ITEM 6. EXHIBITS AND REPORTS ON FORM 8-K
(a) Exhibits:
Exhibit
Number Description
3.0 Certificate of Withdrawal of Preferred Stock, Decreasing the Number of
Authorized Shares of and Eliminating Series F Redeemable Preferred
Stock, dated June 18, 2002, filed herewith.
99.1 Certification Pursuant to 18 U.S.C. Section 1350, as Adopted Pursuant
to Section 906 of the Sarbanes-Oxley Act of 2002, filed herewith.

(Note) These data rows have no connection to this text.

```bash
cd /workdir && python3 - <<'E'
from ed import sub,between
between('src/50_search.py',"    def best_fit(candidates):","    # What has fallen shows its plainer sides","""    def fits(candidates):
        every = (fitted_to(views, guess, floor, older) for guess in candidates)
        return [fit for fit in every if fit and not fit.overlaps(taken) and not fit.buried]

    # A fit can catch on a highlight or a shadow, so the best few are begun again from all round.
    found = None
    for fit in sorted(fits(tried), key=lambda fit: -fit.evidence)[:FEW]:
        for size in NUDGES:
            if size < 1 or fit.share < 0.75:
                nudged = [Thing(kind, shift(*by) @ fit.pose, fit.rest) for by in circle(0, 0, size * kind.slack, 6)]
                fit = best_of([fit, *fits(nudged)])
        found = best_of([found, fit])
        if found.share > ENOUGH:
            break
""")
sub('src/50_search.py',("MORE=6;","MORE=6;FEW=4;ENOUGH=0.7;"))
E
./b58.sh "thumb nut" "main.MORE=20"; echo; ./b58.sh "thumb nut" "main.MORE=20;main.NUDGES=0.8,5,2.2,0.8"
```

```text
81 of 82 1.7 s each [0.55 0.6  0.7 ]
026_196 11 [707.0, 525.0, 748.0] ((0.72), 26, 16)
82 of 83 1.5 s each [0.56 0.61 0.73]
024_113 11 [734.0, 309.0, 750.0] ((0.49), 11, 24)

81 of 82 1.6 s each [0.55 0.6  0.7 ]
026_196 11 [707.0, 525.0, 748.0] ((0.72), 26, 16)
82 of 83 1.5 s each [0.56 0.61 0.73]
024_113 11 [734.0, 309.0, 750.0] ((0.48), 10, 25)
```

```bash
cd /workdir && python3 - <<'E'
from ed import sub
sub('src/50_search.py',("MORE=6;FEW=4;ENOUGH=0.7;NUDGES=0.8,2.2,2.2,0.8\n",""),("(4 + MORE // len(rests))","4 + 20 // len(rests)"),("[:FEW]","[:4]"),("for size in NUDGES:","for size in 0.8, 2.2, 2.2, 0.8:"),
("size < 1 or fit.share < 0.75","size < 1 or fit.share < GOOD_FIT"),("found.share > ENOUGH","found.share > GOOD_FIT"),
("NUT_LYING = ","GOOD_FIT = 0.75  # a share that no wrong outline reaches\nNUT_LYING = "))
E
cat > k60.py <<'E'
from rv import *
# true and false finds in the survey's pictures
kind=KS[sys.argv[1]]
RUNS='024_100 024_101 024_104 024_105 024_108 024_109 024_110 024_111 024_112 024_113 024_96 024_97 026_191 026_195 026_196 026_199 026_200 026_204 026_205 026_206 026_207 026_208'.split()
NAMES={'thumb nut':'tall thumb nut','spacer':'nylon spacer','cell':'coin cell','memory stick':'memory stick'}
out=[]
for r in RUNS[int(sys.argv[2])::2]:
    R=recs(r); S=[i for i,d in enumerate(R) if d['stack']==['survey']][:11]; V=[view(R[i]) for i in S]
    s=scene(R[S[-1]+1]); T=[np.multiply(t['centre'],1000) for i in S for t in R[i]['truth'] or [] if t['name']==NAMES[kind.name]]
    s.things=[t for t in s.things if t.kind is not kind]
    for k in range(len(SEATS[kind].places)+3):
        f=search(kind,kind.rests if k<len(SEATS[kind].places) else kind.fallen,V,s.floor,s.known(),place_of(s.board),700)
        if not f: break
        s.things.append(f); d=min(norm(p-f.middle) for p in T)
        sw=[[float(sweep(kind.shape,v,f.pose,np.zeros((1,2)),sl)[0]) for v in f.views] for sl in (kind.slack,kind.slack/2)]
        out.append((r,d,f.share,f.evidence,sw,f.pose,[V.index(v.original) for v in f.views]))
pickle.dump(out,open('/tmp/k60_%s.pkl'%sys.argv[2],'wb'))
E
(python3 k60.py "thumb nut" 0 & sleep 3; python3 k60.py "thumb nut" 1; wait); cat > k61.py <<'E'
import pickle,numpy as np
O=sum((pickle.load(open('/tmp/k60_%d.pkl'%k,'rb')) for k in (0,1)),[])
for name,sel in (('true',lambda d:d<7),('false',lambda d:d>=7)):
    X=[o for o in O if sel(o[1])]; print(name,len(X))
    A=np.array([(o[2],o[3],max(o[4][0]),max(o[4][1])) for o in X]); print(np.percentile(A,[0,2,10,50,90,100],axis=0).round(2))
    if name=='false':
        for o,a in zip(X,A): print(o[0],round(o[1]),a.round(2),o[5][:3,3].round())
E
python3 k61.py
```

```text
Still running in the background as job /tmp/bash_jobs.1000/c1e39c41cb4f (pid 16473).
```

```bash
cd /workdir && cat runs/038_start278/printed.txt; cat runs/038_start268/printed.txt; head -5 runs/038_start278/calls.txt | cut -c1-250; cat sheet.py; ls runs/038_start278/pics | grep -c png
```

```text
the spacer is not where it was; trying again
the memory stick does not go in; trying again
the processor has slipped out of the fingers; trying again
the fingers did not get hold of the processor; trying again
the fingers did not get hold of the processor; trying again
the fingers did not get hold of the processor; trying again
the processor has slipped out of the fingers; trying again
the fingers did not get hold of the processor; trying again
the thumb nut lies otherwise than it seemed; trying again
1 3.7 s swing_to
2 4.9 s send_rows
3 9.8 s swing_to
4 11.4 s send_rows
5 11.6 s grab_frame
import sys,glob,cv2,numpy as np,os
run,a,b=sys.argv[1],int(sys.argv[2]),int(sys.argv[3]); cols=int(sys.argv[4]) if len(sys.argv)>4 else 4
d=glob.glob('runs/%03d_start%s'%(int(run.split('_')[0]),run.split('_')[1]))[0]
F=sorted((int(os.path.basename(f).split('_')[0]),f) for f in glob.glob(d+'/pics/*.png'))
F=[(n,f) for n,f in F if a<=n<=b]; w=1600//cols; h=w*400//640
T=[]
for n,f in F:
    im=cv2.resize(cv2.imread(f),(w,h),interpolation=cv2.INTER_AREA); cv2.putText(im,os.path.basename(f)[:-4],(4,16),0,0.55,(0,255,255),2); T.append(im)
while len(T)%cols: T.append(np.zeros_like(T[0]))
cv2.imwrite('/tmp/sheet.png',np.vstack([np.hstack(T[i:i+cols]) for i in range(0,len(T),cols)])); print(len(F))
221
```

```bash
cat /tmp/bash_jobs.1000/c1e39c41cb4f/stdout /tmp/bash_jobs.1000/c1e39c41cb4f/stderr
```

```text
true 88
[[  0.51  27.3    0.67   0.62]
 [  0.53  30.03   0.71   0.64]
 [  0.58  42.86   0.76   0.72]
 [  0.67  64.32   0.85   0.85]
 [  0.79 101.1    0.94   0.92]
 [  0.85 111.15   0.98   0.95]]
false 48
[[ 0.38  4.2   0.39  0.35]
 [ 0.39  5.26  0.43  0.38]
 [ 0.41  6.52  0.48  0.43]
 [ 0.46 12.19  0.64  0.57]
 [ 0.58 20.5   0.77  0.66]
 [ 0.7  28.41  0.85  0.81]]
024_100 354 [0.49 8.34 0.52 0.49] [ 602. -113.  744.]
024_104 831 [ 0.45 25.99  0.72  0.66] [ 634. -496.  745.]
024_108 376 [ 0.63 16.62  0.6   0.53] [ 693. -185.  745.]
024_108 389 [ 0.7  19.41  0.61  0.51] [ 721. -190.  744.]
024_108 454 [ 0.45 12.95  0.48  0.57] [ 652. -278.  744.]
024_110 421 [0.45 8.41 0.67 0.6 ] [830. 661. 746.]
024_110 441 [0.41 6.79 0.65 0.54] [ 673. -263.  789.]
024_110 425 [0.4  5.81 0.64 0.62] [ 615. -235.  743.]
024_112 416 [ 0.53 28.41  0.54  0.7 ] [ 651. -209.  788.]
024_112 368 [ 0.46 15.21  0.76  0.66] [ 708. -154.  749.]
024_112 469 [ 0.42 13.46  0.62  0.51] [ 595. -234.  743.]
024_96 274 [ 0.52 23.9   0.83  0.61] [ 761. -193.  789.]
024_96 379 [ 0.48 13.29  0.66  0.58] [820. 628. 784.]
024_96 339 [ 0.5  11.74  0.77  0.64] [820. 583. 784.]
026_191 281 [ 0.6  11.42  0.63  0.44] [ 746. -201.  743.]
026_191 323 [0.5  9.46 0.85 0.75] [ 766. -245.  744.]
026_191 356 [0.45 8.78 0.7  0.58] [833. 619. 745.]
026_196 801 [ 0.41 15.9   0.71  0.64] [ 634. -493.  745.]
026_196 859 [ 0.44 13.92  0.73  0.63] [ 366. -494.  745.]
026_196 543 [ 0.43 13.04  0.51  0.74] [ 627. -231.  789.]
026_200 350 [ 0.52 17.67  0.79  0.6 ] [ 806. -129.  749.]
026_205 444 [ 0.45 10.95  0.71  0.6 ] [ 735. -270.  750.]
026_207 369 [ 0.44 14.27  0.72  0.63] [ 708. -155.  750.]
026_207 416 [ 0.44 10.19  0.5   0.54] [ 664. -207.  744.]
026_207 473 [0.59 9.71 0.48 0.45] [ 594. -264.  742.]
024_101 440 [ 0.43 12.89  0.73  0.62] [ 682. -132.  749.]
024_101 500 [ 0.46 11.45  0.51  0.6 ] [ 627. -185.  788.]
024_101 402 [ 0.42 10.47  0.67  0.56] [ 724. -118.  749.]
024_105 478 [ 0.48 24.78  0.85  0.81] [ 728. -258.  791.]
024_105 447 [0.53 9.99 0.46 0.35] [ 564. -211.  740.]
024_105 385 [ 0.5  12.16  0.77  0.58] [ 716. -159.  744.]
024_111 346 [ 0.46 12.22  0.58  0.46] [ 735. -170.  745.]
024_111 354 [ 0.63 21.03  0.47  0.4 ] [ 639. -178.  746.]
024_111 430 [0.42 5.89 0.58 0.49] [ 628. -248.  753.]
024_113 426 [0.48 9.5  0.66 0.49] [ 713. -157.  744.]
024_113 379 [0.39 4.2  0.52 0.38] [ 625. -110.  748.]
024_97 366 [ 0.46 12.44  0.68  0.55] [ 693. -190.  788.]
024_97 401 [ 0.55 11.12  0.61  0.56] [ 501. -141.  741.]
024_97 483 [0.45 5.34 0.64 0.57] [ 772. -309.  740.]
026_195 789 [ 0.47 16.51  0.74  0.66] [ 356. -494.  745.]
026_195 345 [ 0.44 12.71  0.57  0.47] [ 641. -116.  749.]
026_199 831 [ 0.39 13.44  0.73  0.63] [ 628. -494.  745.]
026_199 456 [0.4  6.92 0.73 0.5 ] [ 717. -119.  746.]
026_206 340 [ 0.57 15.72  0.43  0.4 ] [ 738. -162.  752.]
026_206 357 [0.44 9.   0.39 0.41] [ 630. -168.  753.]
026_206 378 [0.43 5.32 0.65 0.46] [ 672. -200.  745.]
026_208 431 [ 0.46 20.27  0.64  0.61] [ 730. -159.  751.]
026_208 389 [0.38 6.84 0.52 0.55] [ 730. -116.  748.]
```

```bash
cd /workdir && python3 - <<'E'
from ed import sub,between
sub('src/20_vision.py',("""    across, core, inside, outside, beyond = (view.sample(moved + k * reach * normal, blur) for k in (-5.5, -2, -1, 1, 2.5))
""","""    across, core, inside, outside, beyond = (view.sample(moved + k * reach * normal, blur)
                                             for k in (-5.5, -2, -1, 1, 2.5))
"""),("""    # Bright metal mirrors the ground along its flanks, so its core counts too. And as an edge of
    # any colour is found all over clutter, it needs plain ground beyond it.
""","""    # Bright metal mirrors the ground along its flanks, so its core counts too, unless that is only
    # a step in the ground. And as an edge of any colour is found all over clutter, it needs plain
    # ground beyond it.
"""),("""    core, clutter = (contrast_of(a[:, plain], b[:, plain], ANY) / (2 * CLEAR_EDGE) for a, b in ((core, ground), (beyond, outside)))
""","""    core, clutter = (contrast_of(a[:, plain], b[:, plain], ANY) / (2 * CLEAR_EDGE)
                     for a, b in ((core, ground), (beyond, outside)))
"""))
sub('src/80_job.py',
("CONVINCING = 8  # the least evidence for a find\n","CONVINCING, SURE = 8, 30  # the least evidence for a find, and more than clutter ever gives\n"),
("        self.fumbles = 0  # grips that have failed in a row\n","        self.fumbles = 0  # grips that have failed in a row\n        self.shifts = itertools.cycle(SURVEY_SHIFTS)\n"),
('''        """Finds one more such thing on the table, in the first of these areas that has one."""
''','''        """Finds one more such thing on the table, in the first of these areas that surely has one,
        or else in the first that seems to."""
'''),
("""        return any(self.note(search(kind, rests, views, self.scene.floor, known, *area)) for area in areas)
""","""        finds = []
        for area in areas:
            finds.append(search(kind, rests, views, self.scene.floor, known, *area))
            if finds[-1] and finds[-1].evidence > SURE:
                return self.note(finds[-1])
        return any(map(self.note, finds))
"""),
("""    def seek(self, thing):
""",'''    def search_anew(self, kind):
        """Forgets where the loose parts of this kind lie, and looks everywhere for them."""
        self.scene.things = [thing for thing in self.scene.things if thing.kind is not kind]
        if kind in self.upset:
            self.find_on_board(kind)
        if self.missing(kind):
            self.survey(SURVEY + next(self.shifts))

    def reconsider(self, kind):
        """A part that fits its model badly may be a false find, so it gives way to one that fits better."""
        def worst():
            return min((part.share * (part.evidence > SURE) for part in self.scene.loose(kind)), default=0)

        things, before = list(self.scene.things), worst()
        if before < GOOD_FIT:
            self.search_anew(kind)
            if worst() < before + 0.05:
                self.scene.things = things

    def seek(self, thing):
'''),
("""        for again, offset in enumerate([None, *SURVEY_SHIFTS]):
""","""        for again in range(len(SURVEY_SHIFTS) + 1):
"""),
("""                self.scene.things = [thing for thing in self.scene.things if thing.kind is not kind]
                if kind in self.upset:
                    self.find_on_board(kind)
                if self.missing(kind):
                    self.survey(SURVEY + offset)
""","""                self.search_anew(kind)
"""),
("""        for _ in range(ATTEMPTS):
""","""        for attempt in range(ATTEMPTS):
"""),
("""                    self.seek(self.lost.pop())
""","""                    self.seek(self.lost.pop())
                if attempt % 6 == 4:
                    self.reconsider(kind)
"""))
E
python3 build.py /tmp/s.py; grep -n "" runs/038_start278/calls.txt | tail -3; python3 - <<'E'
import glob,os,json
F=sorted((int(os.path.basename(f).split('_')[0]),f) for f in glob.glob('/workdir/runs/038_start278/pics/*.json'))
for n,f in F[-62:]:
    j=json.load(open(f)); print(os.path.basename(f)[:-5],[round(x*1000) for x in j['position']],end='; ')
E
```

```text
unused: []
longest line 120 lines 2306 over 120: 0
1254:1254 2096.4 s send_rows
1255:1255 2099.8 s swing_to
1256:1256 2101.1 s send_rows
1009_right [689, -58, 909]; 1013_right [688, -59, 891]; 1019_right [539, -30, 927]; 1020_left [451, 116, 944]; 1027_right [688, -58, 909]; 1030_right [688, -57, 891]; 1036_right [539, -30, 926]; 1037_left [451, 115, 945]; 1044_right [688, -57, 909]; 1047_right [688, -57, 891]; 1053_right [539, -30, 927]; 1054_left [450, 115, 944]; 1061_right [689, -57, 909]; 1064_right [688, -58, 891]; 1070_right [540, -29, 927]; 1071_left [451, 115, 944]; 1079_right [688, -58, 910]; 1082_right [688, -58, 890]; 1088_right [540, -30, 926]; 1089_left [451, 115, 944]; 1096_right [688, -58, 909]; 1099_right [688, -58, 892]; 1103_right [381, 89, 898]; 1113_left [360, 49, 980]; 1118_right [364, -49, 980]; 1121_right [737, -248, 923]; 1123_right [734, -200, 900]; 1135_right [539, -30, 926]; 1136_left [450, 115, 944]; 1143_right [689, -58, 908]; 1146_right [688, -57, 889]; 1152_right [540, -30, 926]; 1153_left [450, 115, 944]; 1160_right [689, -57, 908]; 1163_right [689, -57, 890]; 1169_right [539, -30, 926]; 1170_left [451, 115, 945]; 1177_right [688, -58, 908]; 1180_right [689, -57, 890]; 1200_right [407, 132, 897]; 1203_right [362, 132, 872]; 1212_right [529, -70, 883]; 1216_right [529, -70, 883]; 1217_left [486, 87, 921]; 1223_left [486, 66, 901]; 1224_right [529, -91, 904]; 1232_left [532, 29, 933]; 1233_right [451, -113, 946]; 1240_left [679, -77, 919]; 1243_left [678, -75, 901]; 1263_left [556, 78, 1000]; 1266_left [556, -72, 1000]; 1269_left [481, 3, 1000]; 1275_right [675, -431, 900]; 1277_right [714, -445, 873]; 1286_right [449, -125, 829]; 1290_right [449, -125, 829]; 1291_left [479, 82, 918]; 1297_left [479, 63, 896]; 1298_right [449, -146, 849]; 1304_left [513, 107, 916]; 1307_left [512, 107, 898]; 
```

(b) Reports on Form 8-K as follows:
None.
35
SIGNATURE PAGE
Pursuant to the requirements of the Securities Exchange Act of 1934, the
Registrant has duly caused this report to be signed on its behalf by the
undersigned thereunto duly authorized.
AMERICAN REALTY INVESTORS, INC.
Date: August 14, 2002 By: /s/ Ronald E. Kimbrough
------------------------- ---------------------------------------
Ronald E. Kimbrough
Executive Vice President and Chief
Financial Officer (Principal
Financial and Accounting Officer and
Acting Principal Executive Officer)
36
AMERICAN REALTY INVESTORS, INC.
EXHIBITS TO
QUARTERLY REPORT ON FORM 10-Q
For the Quarter ended June 30, 2002
Exhibit
Number Description
3.0 Certificate of Withdrawal of Preferred Stock, Decreasing the Number
of Authorized Shares of and Eliminating Series F Redeemable Preferred
Stock, dated June 18, 2002.
99.1 Certification Pursuant to 18 U.S.C. Section 1350, as Adopted Pursuant
to Section 906 of the Sarbanes-Oxley Act of 2002.